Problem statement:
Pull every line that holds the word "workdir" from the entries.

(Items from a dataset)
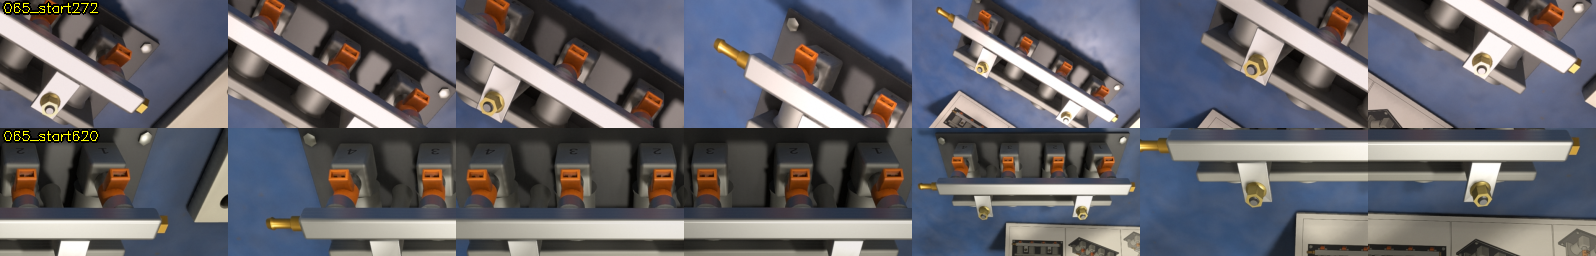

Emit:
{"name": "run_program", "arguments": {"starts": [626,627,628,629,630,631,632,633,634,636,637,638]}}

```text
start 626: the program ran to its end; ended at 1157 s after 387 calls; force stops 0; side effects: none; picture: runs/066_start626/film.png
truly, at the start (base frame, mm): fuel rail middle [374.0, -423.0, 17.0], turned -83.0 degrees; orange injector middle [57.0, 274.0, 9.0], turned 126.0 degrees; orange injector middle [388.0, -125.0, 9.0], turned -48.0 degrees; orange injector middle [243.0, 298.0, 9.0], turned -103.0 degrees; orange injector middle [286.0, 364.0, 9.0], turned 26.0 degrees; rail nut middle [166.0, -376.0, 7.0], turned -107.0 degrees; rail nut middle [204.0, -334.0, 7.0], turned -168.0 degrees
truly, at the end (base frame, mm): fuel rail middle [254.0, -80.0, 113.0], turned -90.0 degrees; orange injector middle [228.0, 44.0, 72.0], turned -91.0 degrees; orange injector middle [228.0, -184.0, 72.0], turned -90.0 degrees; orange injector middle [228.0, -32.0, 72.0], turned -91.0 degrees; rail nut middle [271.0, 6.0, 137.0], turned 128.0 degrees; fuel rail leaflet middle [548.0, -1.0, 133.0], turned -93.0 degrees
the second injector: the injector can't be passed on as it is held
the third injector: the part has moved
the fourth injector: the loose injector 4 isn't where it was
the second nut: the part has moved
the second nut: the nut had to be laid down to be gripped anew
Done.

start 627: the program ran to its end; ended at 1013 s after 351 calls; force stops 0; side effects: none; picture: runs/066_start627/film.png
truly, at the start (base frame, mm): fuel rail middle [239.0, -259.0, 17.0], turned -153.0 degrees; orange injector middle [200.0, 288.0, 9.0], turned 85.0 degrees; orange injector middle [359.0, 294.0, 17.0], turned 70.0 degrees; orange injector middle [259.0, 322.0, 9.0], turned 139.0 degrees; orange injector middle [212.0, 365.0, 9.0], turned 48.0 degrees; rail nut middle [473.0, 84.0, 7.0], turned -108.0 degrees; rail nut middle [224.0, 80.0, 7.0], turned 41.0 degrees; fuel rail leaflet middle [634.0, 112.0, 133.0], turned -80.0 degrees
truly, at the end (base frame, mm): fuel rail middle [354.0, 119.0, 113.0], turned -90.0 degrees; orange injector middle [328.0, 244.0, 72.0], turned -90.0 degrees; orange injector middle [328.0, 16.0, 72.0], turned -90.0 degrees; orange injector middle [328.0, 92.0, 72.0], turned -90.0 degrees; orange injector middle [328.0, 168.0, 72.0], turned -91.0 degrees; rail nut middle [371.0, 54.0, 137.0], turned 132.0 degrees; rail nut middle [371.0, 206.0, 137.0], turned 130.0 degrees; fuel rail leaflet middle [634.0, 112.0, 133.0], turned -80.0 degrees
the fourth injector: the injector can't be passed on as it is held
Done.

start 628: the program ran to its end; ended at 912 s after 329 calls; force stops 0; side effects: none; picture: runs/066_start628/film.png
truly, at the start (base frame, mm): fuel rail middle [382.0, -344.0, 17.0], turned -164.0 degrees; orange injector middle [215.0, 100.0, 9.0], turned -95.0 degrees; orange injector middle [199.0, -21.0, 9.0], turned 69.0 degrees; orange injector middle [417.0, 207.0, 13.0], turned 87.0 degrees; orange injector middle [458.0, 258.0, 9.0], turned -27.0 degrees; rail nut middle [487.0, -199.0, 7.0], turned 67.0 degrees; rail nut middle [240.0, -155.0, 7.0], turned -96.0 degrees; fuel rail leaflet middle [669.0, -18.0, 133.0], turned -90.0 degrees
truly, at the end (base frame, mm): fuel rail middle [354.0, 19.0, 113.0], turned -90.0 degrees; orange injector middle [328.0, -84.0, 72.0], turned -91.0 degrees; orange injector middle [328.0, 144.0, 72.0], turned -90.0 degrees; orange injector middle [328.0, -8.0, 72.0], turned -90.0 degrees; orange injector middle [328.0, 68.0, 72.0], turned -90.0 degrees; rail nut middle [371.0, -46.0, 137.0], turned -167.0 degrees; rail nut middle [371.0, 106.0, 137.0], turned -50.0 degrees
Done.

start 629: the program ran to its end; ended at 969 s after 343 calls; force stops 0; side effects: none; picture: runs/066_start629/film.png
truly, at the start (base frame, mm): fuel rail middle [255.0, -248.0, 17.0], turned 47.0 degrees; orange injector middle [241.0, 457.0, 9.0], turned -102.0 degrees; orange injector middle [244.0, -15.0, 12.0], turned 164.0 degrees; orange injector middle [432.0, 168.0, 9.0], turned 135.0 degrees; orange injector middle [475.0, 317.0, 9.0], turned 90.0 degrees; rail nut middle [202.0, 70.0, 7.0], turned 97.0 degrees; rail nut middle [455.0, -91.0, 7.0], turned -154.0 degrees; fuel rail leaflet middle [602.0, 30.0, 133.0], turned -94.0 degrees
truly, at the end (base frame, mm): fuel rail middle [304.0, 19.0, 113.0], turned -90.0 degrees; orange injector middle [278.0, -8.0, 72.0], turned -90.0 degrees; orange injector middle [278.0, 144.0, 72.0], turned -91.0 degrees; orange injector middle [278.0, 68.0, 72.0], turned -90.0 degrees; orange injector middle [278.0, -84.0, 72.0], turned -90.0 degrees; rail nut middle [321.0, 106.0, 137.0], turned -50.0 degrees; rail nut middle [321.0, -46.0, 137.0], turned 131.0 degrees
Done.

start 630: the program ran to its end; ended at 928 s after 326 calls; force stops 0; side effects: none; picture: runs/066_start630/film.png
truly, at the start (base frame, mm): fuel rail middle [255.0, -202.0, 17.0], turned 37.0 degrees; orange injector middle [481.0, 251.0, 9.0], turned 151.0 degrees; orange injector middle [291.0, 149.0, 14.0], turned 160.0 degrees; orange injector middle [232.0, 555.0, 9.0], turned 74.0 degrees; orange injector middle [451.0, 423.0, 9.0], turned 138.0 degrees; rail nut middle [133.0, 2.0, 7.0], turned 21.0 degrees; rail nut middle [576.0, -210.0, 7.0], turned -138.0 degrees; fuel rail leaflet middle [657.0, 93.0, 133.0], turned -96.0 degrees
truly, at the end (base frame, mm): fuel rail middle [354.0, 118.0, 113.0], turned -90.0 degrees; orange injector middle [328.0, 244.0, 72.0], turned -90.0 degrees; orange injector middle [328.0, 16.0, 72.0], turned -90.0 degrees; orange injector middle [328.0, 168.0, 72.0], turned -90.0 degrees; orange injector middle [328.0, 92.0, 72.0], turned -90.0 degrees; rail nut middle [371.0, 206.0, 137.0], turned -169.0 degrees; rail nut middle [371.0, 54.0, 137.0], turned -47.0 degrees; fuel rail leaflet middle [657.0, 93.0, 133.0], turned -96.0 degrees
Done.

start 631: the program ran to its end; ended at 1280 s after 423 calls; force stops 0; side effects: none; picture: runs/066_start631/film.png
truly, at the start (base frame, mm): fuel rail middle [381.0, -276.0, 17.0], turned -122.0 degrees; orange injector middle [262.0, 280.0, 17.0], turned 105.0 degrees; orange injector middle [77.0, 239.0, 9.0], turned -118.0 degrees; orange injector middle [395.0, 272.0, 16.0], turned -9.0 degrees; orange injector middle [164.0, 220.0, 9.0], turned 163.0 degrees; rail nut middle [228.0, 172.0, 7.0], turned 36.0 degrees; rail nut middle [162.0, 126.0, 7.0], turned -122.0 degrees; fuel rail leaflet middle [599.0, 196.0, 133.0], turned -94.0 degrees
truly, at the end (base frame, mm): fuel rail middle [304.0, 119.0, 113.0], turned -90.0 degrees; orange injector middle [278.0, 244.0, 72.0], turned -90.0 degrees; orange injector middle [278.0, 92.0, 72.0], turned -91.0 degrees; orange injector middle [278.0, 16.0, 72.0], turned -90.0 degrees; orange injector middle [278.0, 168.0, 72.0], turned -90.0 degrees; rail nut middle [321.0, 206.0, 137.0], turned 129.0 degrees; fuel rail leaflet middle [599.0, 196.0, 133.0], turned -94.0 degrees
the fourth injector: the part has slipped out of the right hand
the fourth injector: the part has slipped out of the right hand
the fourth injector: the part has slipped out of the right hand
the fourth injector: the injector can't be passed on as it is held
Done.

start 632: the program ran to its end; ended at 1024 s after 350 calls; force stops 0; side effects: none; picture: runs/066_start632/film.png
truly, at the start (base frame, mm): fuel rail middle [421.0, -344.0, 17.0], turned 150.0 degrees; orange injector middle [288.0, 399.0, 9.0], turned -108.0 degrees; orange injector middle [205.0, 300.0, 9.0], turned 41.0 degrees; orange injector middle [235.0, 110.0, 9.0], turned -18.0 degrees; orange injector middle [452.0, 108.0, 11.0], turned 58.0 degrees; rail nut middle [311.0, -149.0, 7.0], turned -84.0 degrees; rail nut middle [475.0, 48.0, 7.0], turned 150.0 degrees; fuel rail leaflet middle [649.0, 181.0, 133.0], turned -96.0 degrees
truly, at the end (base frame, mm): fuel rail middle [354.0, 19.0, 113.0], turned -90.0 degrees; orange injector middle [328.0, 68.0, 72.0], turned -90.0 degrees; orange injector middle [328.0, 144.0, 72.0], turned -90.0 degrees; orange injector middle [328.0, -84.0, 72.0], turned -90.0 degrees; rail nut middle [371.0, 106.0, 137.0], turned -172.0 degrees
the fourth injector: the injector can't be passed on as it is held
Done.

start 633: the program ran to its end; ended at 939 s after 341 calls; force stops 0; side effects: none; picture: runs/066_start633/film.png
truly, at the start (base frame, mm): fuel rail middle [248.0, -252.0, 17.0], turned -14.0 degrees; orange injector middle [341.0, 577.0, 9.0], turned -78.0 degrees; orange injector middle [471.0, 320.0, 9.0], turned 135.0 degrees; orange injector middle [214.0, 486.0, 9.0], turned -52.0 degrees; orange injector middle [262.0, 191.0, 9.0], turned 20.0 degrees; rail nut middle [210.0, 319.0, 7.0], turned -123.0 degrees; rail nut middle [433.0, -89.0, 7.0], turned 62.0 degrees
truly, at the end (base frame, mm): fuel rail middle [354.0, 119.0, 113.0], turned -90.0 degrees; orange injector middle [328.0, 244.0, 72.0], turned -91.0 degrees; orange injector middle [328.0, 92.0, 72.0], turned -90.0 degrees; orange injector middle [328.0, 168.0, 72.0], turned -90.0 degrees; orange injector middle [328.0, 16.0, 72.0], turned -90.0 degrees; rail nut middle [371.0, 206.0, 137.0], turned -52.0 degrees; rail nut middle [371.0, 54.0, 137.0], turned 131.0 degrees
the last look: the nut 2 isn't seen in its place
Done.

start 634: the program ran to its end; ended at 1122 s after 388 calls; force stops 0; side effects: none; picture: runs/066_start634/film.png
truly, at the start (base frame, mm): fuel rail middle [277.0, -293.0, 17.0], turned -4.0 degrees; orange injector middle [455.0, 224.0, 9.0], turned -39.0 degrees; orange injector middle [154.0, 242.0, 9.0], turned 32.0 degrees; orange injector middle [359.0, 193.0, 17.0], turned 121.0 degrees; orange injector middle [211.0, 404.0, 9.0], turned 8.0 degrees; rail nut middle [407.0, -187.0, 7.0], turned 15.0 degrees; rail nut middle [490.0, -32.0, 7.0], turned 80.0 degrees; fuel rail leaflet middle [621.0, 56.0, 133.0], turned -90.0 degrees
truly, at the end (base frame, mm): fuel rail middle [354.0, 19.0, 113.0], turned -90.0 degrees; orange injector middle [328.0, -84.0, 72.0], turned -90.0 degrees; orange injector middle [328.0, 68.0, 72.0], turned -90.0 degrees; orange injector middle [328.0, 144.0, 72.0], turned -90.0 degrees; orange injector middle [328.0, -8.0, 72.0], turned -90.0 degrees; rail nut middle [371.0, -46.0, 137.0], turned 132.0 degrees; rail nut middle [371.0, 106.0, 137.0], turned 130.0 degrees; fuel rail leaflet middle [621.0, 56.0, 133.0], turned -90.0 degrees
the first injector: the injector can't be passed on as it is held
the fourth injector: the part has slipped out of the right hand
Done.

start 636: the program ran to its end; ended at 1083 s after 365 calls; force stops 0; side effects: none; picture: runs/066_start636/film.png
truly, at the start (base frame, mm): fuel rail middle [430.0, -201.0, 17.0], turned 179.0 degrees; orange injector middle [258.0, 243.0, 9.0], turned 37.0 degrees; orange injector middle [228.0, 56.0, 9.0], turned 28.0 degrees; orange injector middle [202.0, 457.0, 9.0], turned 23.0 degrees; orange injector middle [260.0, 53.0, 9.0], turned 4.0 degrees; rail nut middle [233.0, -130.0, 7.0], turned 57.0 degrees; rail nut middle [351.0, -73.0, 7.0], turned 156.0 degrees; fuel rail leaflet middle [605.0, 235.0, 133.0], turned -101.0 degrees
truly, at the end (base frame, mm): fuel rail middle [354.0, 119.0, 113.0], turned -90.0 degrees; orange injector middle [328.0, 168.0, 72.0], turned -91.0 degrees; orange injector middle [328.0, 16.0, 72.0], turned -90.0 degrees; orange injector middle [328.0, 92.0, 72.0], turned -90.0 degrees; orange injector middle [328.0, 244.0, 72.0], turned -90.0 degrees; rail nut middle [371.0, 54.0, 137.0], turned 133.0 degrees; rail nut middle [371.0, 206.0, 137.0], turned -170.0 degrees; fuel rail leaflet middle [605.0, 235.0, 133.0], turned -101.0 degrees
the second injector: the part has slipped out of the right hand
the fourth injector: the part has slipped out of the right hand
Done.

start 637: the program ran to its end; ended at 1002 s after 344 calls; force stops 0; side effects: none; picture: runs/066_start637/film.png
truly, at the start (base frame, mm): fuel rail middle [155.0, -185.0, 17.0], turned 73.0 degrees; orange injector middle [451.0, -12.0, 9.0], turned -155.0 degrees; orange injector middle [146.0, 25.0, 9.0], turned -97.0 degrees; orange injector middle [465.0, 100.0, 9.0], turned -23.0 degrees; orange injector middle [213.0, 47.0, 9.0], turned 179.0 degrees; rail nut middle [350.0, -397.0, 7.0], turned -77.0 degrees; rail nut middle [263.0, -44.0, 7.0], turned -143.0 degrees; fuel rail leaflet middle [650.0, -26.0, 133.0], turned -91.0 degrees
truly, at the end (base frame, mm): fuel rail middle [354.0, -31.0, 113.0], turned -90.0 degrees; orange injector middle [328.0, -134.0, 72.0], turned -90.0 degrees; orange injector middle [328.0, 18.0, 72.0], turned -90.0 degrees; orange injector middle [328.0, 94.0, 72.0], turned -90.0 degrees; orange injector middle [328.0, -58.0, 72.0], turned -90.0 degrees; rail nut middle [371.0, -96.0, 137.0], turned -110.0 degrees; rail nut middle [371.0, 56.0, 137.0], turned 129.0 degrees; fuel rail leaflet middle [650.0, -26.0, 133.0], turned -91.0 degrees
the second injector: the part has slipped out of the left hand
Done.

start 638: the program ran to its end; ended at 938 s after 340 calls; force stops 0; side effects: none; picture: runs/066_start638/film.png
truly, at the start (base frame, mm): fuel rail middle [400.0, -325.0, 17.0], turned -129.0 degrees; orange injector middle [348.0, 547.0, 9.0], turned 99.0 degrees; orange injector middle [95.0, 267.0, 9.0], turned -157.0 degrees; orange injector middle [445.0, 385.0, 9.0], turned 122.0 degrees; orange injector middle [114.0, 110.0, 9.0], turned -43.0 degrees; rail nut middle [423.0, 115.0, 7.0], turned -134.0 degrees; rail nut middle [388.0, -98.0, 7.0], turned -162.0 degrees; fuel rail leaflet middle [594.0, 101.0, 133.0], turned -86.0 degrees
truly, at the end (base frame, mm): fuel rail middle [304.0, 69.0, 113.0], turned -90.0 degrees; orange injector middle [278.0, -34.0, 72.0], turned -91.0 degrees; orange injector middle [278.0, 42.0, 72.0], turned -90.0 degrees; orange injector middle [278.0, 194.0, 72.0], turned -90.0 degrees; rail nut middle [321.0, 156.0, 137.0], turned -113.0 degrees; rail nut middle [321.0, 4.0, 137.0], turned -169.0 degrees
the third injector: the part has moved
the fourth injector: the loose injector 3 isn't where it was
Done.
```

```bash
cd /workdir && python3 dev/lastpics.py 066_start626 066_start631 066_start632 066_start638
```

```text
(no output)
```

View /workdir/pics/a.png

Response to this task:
cd /workdir && python3 dev/lastpics.py 066_start626 066_start631 066_start632 066_start638
View /workdir/pics/a.png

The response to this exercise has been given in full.